Now that is so important, because if my righteousness depends on my doing anything, it becomes my own righteousness. It is no longer an alien righteousness, and it is not the righteousness of God. Faith is then made into a work, and then grace is no longer grace. If any part of justification is our doing—if we contribute to the basis of our righteousness in any way—then there is no Gospel, and we are all damned in our sins. God’s holiness is so magnificently perfect, His standard is so high, and our depravity is so pervasive, that all of our righteousness must be a free gift of His sovereign grace, because we could never earn it.
498 years ago, on October 31, 1517, Martin Luther famously nailed his 95 Theses to the Castle Church door in Wittenberg, Germany, kick-starting the Protestant Reformation. Nearly 500 years later, God’s people reserve this day to celebrate the rescue of His Word from the shackles of Roman Catholic tyranny, corruption, and heresy. The glorious Gospel of Jesus Christ as revealed in the sufficient Scriptures had been recovered, and it’s been doing its saving work ever since.
Romans 1:16–17 stands at the heart of the Reformation, especially because of how central it was in Luther’s conversion. Luther speaks of how he had hated the phrase, “the righteousness of God,” because he understood it to be speaking only of God’s standard of righteousness by which He would judge unrighteous sinners. But eventually, he says, “I began to understand that the righteousness of God is that through which the righteous live by a gift of God, namely by faith. Here I felt as if I were entirely born again and had entered paradise itself through the gates that had been flung open.”
Today, as we reflect upon and remember the grace of God that fell upon the world in the Protestant Reformation, I want to reflect upon the Gospel that made it happen—and particularly the concept of righteousness which was so central to the regeneration of the great reformer. And to do that I want to focus on another text that Paul penned, which gives us wonderful insight into the saving righteousness of God. In Philippians 3:9, Paul explains what it means to be found in Christ—namely, “not having my own righteousness, which is from the law, but that which is through faith in Christ, the righteousness which is from God by faith” (NKJV).
In this verse, Paul contrasts two different kinds of righteousness. And really he is contrasting two systems of salvation, because the only way one can be saved is to be found righteous before God. And though Paul is contrasting Christianity with Judaism in particular, what he says about Judaism can be applied to every other religious system in the world. As John MacArthur has often said, there are only two categories of religion in the world: (a) the religion of human achievement, where man works to achieve his own righteousness; and (b) the religion of divine accomplishment, where God accomplishes righteousness on man’s behalf and then freely gives that righteousness as a gift. The religion of divine accomplishment is Christianity. The religion of human achievement is every other religious system in the history of mankind. These two religions are delineated very carefully in Philippians 3:9.
The Source of Righteousness
Note first the source of saving righteousness.

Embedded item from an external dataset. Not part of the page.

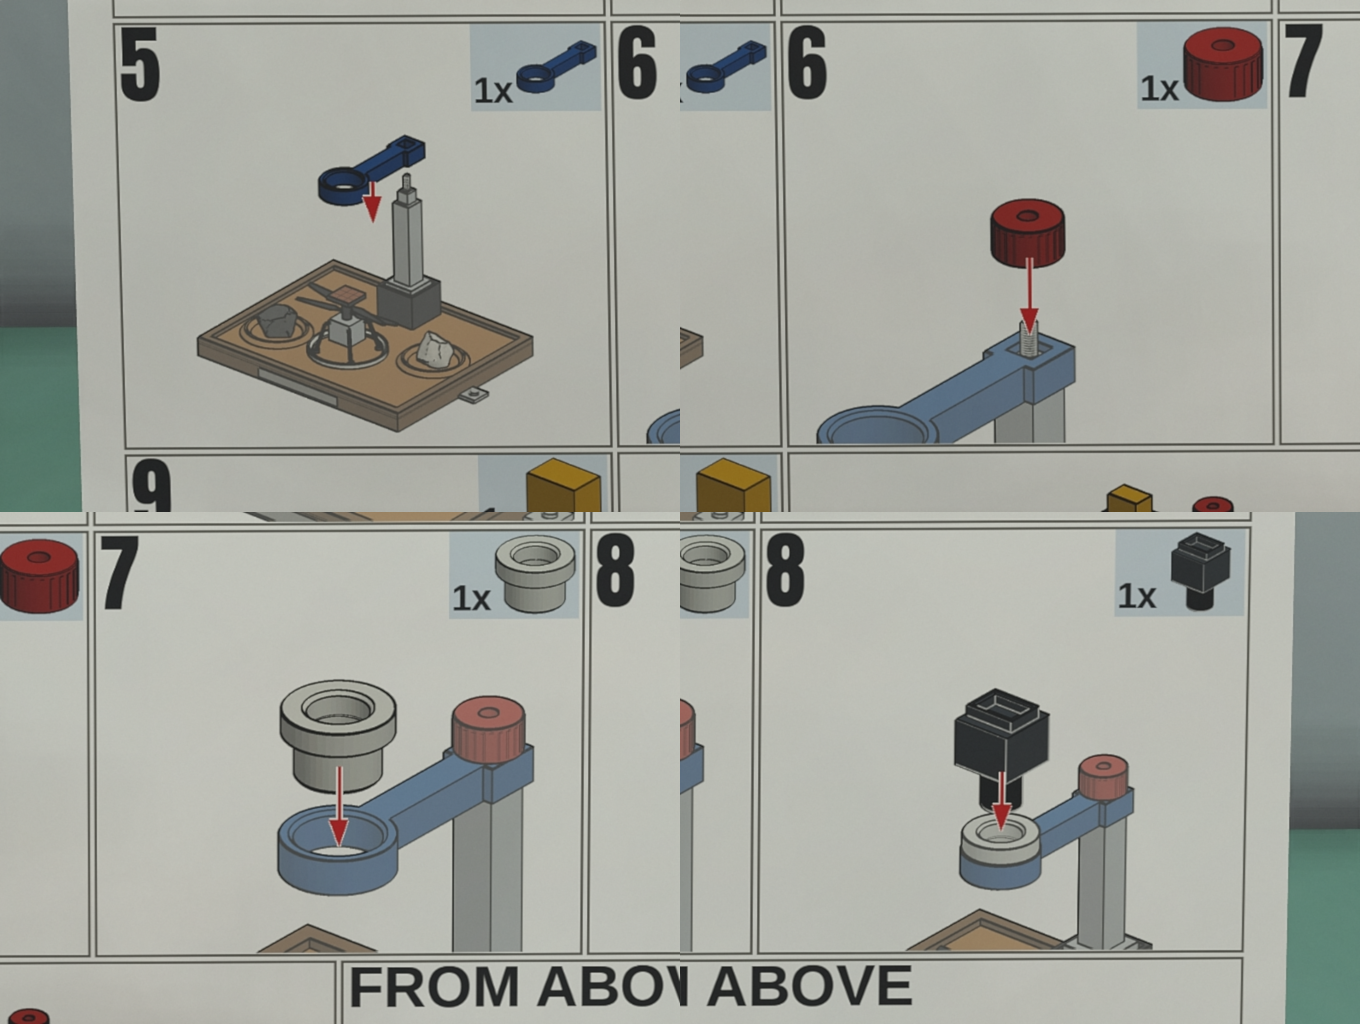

Paul says, “…not having my own righteousness,which is from the law, but that which is through faith in Christ, the righteousness which is from God by faith.”
In the religion of human achievement, the source of righteousness is law-keeping. There is some moral and/or ritualistic standard by which man is to order his life, and if he does that successfully, he may achieve a righteousness that is acceptable to his god. He earns his righteousness by keeping a law—by doing good works—whether that’s the Law of Moses or Roman sacramental system, his hope is that obedience to that standard is able to provide righteousness.
But in the religion of divine accomplishment, the source of righteousness is God Himself. InGalatians 3:21, Paul says that no law has been given which is able to impart life. Because of humanity’s total depravity—because the depth of our sinfulness runs to the very core of our being—the only thing that law could do was to arouse our sinful passions and demonstrate our inability to obey as we ought. That’s why Paul says in Romans 3:20: “…by the works of the Law no flesh will be justified in [God’s] sight; for through the Law comes the knowledge of sin.” Because we are sinful to the core, the standards of God’s righteousness can never free us from sin; they can only point out where we have continued to fall short of God’s standard.
And so Paul doesn’t want a righteousness that is sourced in the law; no such thing could exist!